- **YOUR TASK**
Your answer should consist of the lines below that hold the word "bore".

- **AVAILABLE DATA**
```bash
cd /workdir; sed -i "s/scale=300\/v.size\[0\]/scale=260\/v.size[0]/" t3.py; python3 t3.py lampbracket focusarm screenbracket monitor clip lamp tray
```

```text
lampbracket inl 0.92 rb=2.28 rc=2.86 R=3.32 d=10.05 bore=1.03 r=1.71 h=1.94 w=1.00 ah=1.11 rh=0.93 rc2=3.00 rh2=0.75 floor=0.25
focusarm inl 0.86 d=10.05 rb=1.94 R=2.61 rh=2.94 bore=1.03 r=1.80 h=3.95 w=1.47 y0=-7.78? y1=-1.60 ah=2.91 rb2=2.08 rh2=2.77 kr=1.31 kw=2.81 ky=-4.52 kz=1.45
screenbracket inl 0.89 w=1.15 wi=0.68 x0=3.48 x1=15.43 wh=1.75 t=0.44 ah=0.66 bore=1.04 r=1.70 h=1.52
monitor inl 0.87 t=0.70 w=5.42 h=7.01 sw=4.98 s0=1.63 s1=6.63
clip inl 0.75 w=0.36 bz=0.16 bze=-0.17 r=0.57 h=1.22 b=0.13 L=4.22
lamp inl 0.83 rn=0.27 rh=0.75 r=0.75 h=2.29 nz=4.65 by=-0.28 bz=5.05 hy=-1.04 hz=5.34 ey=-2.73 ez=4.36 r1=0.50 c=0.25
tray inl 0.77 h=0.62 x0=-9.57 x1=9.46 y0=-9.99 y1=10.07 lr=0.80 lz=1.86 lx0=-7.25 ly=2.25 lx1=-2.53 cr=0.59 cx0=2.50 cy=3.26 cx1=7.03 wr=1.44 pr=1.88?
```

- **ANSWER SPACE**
lampbracket inl 0.92 rb=2.28 rc=2.86 R=3.32 d=10.05 bore=1.03 r=1.71 h=1.94 w=1.00 ah=1.11 rh=0.93 rc2=3.00 rh2=0.75 floor=0.25
focusarm inl 0.86 d=10.05 rb=1.94 R=2.61 rh=2.94 bore=1.03 r=1.80 h=3.95 w=1.47 y0=-7.78? y1=-1.60 ah=2.91 rb2=2.08 rh2=2.77 kr=1.31 kw=2.81 ky=-4.52 kz=1.45
screenbracket inl 0.89 w=1.15 wi=0.68 x0=3.48 x1=15.43 wh=1.75 t=0.44 ah=0.66 bore=1.04 r=1.70 h=1.52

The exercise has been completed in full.